Question

If \[\dfrac{{{{\left( {1 + i} \right)}^2}}}{{2 - i}} = x + iy\], then find the value of \[x + y\].
A. \[\dfrac{{ - 2}}{5}\]
B. \[\dfrac{6}{5}\]
C. \[\dfrac{2}{5}\]
D. \[\dfrac{{ - 6}}{5}\]

Answer 1

Hint: In this question, for determining the value of \[x + y\], we need to simplify the expression \[\dfrac{{{{\left( {1 + i} \right)}^2}}}{{2 - i}} = x + iy\] and after that we will compare real and imaginary parts of a complex number to determine the value of \[x + y\].
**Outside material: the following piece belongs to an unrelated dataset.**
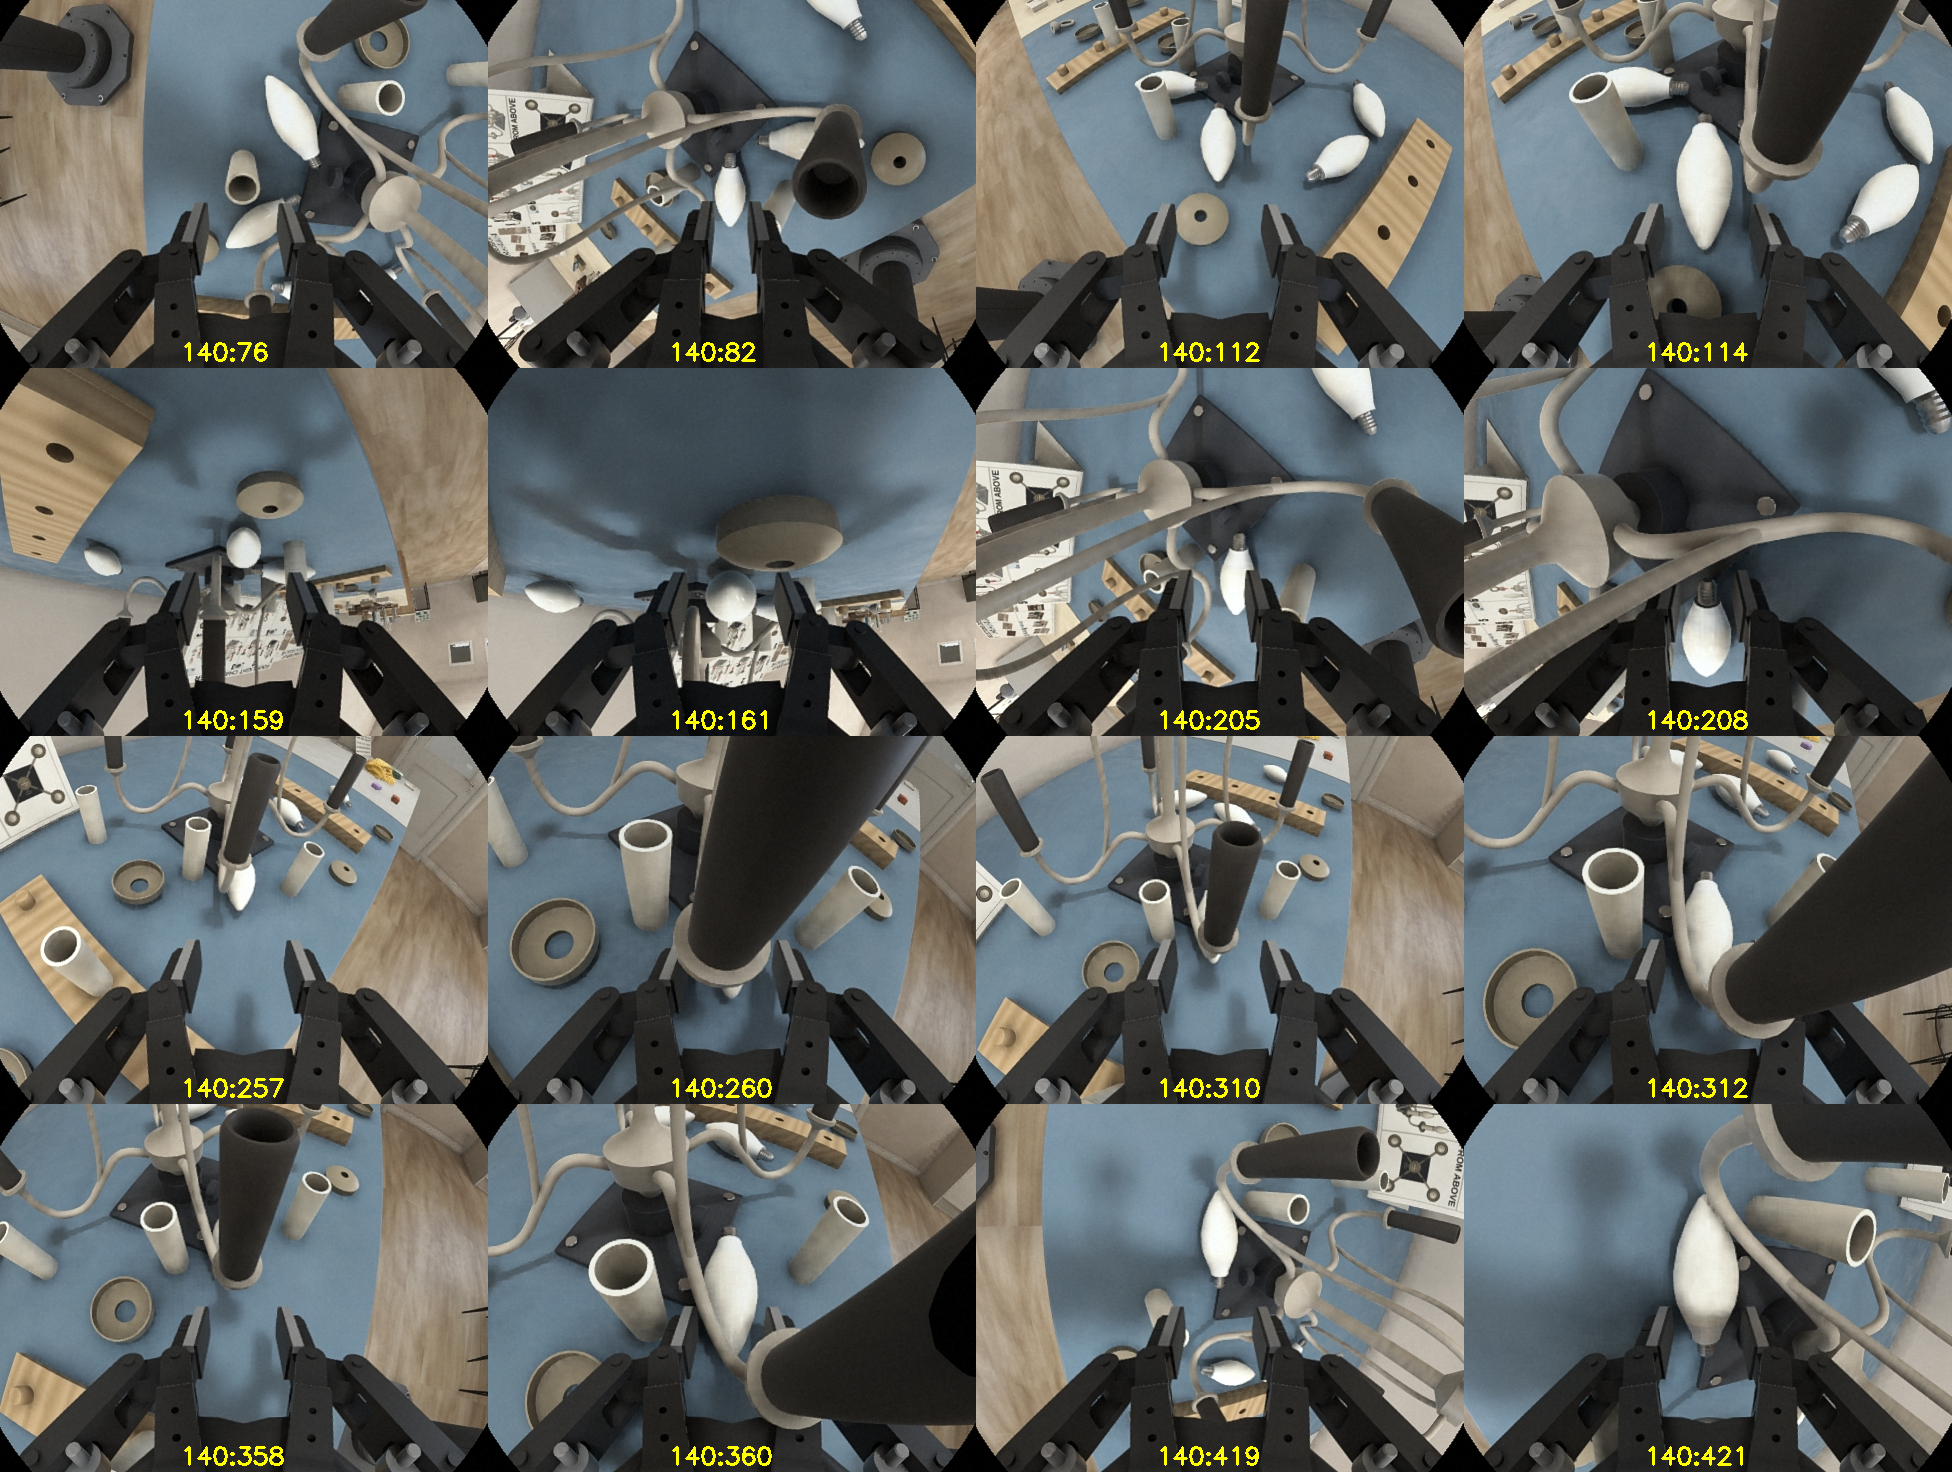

Complete step by step answer: We know that \[\dfrac{{{{\left( {1 + i} \right)}^2}}}{{2 - i}} = x + iy\]
Let us simplify the above expression.
We know that \[{\left( {a + b} \right)^2} = {a^2} + 2ab + {b^2}\]
Thus, we get
\[\dfrac{{1 + 2i + {i^2}}}{{2 - i}} = x + iy\]
Put \[{i^2} = - 1\] in the above expression.
\[\begin{gathered}
  \dfrac{{1 + 2i + \left( { - 1} \right)}}{{2 - i}} = x + iy \\
   \Rightarrow \dfrac{{2i}}{{2 - i}} = x + iy \\
\end{gathered} \]
Now, multiply by \[\left( {2 + i} \right)\] to numerator and denominator.
\[\begin{gathered}
   \Rightarrow \dfrac{{2i\left( {2 + i} \right)}}{{\left( {2 - i} \right)\left( {2 + i} \right)}} = x + iy \\
   \Rightarrow \dfrac{{2i\left( {2 + i} \right)}}{{\left( {{2^2} - {i^2}} \right)}} = x + iy \\
   \Rightarrow \dfrac{{4i + 2{i^2}}}{{\left( {4 - \left( { - 1} \right)} \right)}} = x + iy \\
   \Rightarrow \dfrac{{4i + 2\left( { - 1} \right)}}{{\left( {4 - \left( { - 1} \right)} \right)}} = x + iy \\
\end{gathered} \]
By simplifying, we get
\[\begin{gathered}
   \Rightarrow \dfrac{{4i - 2}}{{\left( 5 \right)}} = x + iy \\
   \Rightarrow \dfrac{{ - 2 + 4i}}{{\left( 5 \right)}} = x + iy \\
   \Rightarrow \dfrac{{ - 2}}{{\left( 5 \right)}} + \dfrac{{4i}}{5} = x + iy \\
\end{gathered} \]
By comparing real part and imaginary part with the right-handed sided complex number, we get
\[x = - \dfrac{2}{5}\]and \[y = \dfrac{4}{5}\]
Let us find the value of \[x + y\]
\[\begin{gathered}
  x + y = \dfrac{{ - 2}}{5} + \dfrac{4}{5} \\
   \Rightarrow x + y = \dfrac{{ - 2 + 4}}{5} \\
   \Rightarrow x + y = \dfrac{2}{5} \\
\end{gathered} \]
Hence, the value of \[x + y\] is \[\dfrac{2}{5}\].

Therefore, the option (C) is correct

Note: Many students make mistakes in solving the calculation part and applying trigonometric identities. This is the only way, through which we can solve the example in the simplest way. Using proper trigonometric identities is necessary for solving trigonometric problems as this makes them simple.